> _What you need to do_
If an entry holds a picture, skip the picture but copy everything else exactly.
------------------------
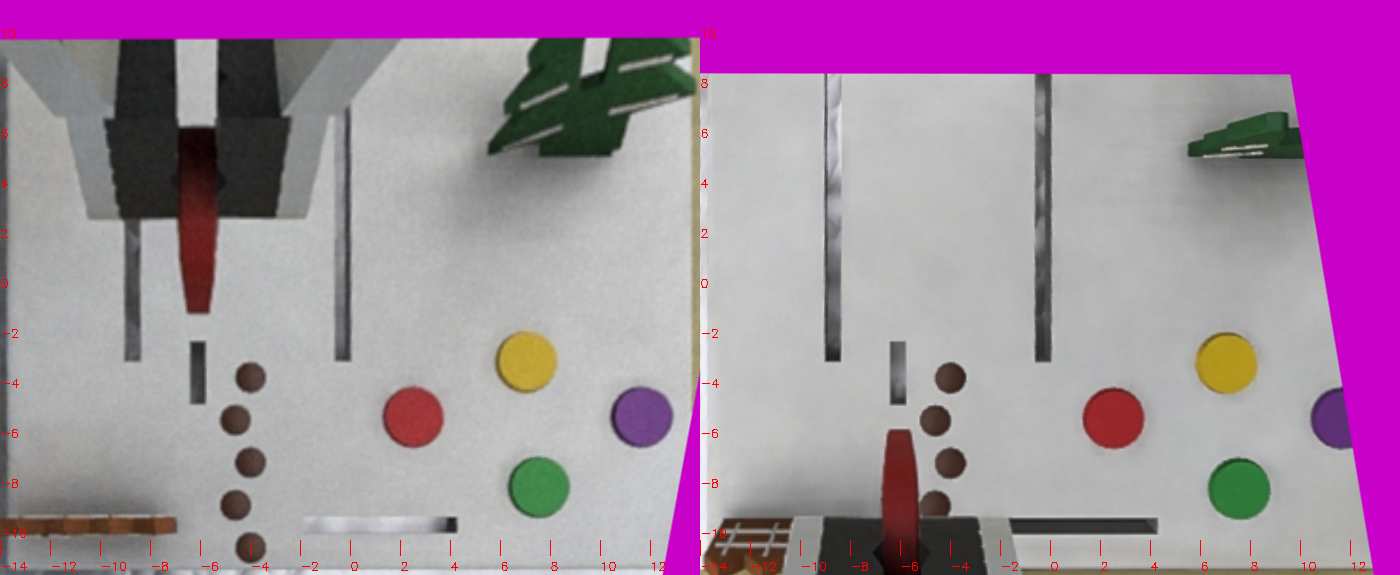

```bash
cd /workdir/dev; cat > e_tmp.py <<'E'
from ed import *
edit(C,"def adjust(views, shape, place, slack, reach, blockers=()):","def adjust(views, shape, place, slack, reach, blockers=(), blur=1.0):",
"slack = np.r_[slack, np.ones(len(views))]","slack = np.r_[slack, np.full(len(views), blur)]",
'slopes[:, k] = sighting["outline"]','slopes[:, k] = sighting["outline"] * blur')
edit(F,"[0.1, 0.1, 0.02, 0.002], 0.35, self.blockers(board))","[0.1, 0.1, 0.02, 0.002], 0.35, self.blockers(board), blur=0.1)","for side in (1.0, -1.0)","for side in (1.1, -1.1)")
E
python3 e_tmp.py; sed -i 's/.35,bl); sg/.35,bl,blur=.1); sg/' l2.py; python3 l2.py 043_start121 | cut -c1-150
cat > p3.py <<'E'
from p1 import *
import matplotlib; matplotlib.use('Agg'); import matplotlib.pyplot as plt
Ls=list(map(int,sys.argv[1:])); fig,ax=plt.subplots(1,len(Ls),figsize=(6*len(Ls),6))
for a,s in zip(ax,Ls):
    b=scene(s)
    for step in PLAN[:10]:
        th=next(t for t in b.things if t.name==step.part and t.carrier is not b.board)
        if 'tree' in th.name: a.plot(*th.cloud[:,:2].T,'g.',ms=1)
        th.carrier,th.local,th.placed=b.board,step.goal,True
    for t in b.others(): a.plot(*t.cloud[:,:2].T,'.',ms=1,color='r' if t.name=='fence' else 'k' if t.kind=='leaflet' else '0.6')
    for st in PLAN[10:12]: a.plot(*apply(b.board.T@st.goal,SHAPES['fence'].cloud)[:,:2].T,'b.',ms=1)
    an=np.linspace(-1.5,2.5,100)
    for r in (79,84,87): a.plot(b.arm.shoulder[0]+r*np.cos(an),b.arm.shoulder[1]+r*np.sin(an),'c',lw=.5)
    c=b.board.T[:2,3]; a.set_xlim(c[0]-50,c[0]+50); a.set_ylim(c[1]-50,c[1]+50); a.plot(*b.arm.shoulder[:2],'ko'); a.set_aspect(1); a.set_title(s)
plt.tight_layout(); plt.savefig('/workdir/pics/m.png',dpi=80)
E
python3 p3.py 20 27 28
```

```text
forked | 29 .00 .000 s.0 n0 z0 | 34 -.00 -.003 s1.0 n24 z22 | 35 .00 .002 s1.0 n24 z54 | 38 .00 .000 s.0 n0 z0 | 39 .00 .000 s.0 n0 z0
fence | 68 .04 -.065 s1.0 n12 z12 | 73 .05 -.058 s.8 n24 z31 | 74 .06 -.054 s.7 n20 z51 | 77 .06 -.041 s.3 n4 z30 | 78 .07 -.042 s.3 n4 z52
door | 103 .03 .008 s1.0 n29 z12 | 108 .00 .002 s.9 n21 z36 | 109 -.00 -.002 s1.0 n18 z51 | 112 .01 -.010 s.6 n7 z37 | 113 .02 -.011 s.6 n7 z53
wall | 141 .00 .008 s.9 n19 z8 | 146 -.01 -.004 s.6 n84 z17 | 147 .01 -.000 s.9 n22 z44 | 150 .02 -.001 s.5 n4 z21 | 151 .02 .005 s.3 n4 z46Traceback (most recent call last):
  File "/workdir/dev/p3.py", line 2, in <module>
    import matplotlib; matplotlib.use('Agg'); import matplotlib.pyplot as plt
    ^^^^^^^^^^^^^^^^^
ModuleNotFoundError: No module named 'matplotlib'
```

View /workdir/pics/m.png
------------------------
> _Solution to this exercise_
```bash
cd /workdir/dev; cat > e_tmp.py <<'E'
from ed import *
edit(C,"def adjust(views, shape, place, slack, reach, blockers=()):","def adjust(views, shape, place, slack, reach, blockers=(), blur=1.0):",
"slack = np.r_[slack, np.ones(len(views))]","slack = np.r_[slack, np.full(len(views), blur)]",
'slopes[:, k] = sighting["outline"]','slopes[:, k] = sighting["outline"] * blur')
edit(F,"[0.1, 0.1, 0.02, 0.002], 0.35, self.blockers(board))","[0.1, 0.1, 0.02, 0.002], 0.35, self.blockers(board), blur=0.1)","for side in (1.0, -1.0)","for side in (1.1, -1.1)")
E
python3 e_tmp.py; sed -i 's/.35,bl); sg/.35,bl,blur=.1); sg/' l2.py; python3 l2.py 043_start121 | cut -c1-150
cat > p3.py <<'E'
from p1 import *
import matplotlib; matplotlib.use('Agg'); import matplotlib.pyplot as plt
Ls=list(map(int,sys.argv[1:])); fig,ax=plt.subplots(1,len(Ls),figsize=(6*len(Ls),6))
for a,s in zip(ax,Ls):
    b=scene(s)
    for step in PLAN[:10]:
        th=next(t for t in b.things if t.name==step.part and t.carrier is not b.board)
        if 'tree' in th.name: a.plot(*th.cloud[:,:2].T,'g.',ms=1)
        th.carrier,th.local,th.placed=b.board,step.goal,True
    for t in b.others(): a.plot(*t.cloud[:,:2].T,'.',ms=1,color='r' if t.name=='fence' else 'k' if t.kind=='leaflet' else '0.6')
    for st in PLAN[10:12]: a.plot(*apply(b.board.T@st.goal,SHAPES['fence'].cloud)[:,:2].T,'b.',ms=1)
    an=np.linspace(-1.5,2.5,100)
    for r in (79,84,87): a.plot(b.arm.shoulder[0]+r*np.cos(an),b.arm.shoulder[1]+r*np.sin(an),'c',lw=.5)
    c=b.board.T[:2,3]; a.set_xlim(c[0]-50,c[0]+50); a.set_ylim(c[1]-50,c[1]+50); a.plot(*b.arm.shoulder[:2],'ko'); a.set_aspect(1); a.set_title(s)
plt.tight_layout(); plt.savefig('/workdir/pics/m.png',dpi=80)
E
python3 p3.py 20 27 28
```

```text
forked | 29 .00 .000 s.0 n0 z0 | 34 -.00 -.003 s1.0 n24 z22 | 35 .00 .002 s1.0 n24 z54 | 38 .00 .000 s.0 n0 z0 | 39 .00 .000 s.0 n0 z0
fence | 68 .04 -.065 s1.0 n12 z12 | 73 .05 -.058 s.8 n24 z31 | 74 .06 -.054 s.7 n20 z51 | 77 .06 -.041 s.3 n4 z30 | 78 .07 -.042 s.3 n4 z52
door | 103 .03 .008 s1.0 n29 z12 | 108 .00 .002 s.9 n21 z36 | 109 -.00 -.002 s1.0 n18 z51 | 112 .01 -.010 s.6 n7 z37 | 113 .02 -.011 s.6 n7 z53
wall | 141 .00 .008 s.9 n19 z8 | 146 -.01 -.004 s.6 n84 z17 | 147 .01 -.000 s.9 n22 z44 | 150 .02 -.001 s.5 n4 z21 | 151 .02 .005 s.3 n4 z46Traceback (most recent call last):
  File "/workdir/dev/p3.py", line 2, in <module>
    import matplotlib; matplotlib.use('Agg'); import matplotlib.pyplot as plt
    ^^^^^^^^^^^^^^^^^
ModuleNotFoundError: No module named 'matplotlib'
```

View /workdir/pics/m.png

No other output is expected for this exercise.